DCP Midstream LP’s chief executive lauded Colorado Gov. Jared Polis’ ability to forge agreement among the energy industry and environmental groups, saying it “ensured political and regulatory certainty” in the state “for years to come.”

DJ Basin Assets

CEO Wouter van Kempen of Denver-based DCP referred to a recent report from the governor in which he noted that both industry and environmental groups committed to him “a willingness to let Senate Bill (SB) 181, the landmark oil and gas legislation enacted in 2019, work through the regulatory process.” Both groups, Polis wrote in a July Colorado Politics article, “have committed to withdraw current ballot measures filed for 2020 and have expressed a willingness to work together to prevent future ballot measures through 2022.” 

Polis wrote in the journal that conflicts among the various constituencies around oil and gas development have resulted in expensive political and legal battles. SB 181 established the Colorado Oil and Gas Conservation Commission (COGCC), a full-time, professional overseer of the regulatory framework.

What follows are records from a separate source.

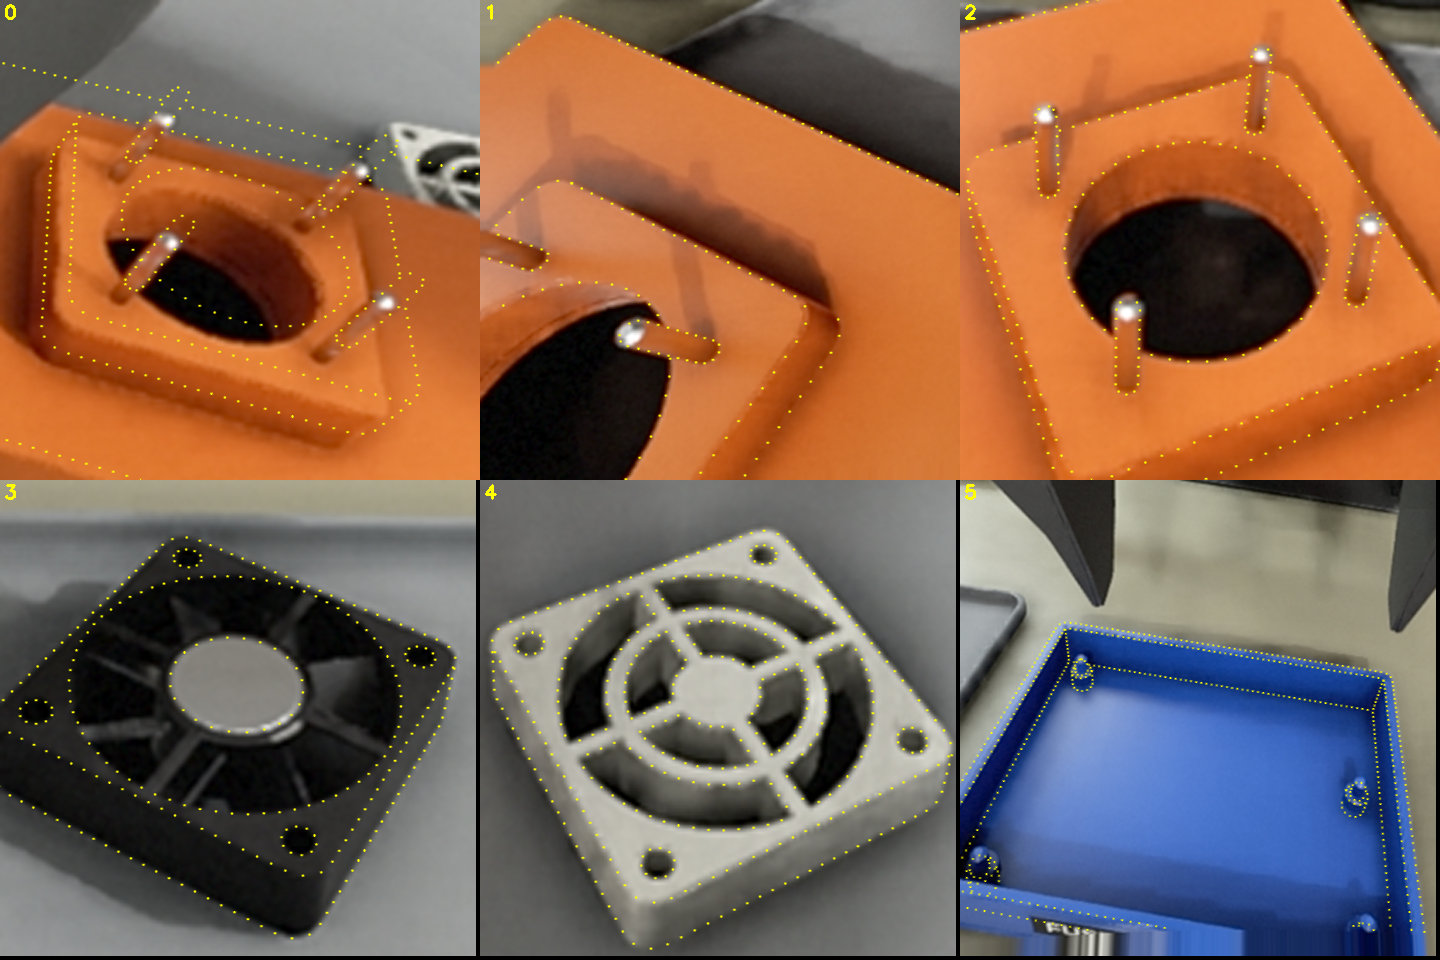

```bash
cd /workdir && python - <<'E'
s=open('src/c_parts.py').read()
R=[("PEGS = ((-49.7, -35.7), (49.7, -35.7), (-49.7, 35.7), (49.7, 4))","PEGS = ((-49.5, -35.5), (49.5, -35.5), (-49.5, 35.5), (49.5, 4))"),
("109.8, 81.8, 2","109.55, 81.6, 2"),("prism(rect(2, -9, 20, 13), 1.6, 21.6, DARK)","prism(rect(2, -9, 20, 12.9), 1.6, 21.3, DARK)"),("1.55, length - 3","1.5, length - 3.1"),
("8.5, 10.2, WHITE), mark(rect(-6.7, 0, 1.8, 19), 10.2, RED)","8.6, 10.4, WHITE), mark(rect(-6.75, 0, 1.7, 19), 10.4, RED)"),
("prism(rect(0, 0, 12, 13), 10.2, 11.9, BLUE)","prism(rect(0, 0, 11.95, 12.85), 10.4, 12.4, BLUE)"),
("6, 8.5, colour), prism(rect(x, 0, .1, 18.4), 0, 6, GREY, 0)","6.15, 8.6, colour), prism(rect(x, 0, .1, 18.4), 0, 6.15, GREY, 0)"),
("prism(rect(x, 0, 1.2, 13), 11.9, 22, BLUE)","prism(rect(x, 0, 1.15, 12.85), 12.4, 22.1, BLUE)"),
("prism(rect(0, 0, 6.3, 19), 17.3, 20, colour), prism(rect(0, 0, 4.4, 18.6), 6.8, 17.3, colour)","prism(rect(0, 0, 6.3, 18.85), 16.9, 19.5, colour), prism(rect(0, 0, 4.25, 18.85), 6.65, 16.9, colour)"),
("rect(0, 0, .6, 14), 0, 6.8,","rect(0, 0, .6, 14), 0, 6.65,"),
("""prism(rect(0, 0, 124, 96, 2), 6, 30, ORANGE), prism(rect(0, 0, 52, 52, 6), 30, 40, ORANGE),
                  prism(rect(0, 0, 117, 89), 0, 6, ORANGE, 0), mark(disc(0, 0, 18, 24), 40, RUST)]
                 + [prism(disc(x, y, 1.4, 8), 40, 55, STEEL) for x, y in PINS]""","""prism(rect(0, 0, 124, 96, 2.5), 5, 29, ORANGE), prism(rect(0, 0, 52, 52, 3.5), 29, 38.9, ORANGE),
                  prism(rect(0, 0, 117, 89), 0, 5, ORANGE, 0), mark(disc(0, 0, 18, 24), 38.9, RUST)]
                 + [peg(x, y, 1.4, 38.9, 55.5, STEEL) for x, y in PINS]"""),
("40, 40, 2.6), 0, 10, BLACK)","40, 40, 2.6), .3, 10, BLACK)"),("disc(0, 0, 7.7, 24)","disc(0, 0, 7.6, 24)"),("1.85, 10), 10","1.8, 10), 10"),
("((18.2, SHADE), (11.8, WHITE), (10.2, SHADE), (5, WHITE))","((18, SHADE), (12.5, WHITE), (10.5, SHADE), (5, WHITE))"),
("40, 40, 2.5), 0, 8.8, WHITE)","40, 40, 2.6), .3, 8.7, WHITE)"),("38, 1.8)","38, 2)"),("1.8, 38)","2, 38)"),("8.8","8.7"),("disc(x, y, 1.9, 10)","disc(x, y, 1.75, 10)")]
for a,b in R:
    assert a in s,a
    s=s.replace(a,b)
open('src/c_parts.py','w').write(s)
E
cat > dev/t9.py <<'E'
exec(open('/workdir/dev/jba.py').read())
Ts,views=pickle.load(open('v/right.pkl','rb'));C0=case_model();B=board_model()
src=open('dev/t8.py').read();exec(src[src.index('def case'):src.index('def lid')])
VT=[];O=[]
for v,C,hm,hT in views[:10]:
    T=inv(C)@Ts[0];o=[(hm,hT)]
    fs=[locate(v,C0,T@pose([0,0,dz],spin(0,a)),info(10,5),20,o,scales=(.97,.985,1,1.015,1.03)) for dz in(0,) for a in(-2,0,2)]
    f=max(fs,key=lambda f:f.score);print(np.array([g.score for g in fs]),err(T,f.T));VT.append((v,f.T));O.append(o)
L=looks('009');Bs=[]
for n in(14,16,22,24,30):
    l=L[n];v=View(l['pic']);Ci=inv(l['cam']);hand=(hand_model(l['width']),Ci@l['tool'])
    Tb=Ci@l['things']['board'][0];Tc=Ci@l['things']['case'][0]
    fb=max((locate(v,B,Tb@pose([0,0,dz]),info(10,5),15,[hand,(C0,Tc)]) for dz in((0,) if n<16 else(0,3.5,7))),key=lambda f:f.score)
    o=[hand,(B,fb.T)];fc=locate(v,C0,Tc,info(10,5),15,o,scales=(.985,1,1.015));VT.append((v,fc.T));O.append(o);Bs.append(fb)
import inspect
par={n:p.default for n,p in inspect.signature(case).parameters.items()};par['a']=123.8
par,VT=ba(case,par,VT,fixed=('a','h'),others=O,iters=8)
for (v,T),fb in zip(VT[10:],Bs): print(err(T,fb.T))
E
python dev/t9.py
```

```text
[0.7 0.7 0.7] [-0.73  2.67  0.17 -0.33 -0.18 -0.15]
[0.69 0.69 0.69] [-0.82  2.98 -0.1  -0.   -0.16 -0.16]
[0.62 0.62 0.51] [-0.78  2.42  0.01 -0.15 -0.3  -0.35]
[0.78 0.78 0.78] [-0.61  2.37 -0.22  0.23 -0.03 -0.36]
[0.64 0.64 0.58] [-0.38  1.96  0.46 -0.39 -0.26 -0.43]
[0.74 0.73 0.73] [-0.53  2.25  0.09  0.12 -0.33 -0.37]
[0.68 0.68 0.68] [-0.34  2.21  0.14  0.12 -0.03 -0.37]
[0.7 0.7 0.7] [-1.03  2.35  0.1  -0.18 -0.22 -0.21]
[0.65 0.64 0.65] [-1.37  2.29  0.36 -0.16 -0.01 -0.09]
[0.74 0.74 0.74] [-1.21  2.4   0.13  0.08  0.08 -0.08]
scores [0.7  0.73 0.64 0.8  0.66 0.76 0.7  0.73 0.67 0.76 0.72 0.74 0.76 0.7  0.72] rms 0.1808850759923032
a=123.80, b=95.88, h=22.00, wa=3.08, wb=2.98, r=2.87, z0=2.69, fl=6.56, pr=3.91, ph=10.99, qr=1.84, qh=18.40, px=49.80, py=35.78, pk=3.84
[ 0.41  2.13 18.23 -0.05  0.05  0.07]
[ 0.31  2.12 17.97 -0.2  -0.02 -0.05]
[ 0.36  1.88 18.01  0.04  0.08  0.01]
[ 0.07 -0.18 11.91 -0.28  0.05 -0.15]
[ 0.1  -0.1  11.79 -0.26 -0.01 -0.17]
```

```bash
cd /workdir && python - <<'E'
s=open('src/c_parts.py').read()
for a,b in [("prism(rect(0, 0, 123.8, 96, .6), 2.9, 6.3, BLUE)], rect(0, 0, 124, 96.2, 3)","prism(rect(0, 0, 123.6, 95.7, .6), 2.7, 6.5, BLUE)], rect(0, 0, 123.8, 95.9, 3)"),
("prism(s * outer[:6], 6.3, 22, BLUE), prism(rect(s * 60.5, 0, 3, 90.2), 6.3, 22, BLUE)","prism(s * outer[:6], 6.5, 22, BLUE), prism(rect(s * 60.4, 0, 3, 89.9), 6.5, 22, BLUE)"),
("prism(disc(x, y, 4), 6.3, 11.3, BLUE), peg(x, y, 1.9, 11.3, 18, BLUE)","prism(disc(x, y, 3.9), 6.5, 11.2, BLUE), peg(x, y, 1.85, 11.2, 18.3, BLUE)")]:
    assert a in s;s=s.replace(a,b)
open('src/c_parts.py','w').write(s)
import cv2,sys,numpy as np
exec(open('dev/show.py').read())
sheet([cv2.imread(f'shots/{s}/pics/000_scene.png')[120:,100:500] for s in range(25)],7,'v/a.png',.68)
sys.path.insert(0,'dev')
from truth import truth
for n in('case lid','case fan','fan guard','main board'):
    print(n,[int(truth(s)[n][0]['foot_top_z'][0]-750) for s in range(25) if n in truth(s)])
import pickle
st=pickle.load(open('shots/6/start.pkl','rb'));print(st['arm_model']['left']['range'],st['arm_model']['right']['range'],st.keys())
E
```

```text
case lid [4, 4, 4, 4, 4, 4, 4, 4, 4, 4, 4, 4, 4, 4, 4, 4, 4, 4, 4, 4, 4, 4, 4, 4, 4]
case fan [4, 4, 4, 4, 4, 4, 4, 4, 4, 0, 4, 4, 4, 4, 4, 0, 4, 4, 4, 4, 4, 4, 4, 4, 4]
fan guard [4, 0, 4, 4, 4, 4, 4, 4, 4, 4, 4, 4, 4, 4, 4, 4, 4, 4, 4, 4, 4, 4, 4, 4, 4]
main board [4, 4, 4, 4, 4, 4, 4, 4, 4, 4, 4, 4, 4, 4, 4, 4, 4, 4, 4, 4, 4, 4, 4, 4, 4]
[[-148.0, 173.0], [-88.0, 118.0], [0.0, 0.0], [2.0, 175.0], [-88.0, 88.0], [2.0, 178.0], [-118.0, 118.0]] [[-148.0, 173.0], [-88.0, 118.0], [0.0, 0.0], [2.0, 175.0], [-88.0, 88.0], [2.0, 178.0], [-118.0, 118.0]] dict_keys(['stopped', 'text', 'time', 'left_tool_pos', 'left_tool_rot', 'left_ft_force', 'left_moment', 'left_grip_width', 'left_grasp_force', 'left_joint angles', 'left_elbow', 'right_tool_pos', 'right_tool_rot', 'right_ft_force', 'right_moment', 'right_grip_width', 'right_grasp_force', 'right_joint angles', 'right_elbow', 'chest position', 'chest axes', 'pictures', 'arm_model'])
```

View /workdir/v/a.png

The governor said the COGCC must be allowed to do its job. “Therefore, I will actively oppose ballot initiatives related to oil and gas extraction in 2020 and 2022 from both sides,” Polis wrote. Disagreements about projects now are to be resolved by the COGCC.  

During a call with analysts last week to discuss second quarter earnings, Kempen said the shift in political tone and posture created much-needed regulatory certainty for oil and gas companies active in the Denver-Julesburg Basin (DJ).

“We’re excited to see the potential of the DJ Basin now fully unleashed,” Kempen said. “Colorado is open for business and will continue in its essential role, providing our nation with a critical energy supply we demand.”

The DCP executive echoed recent comments made by PDC Energy Inc. CEO Bart Brookman. 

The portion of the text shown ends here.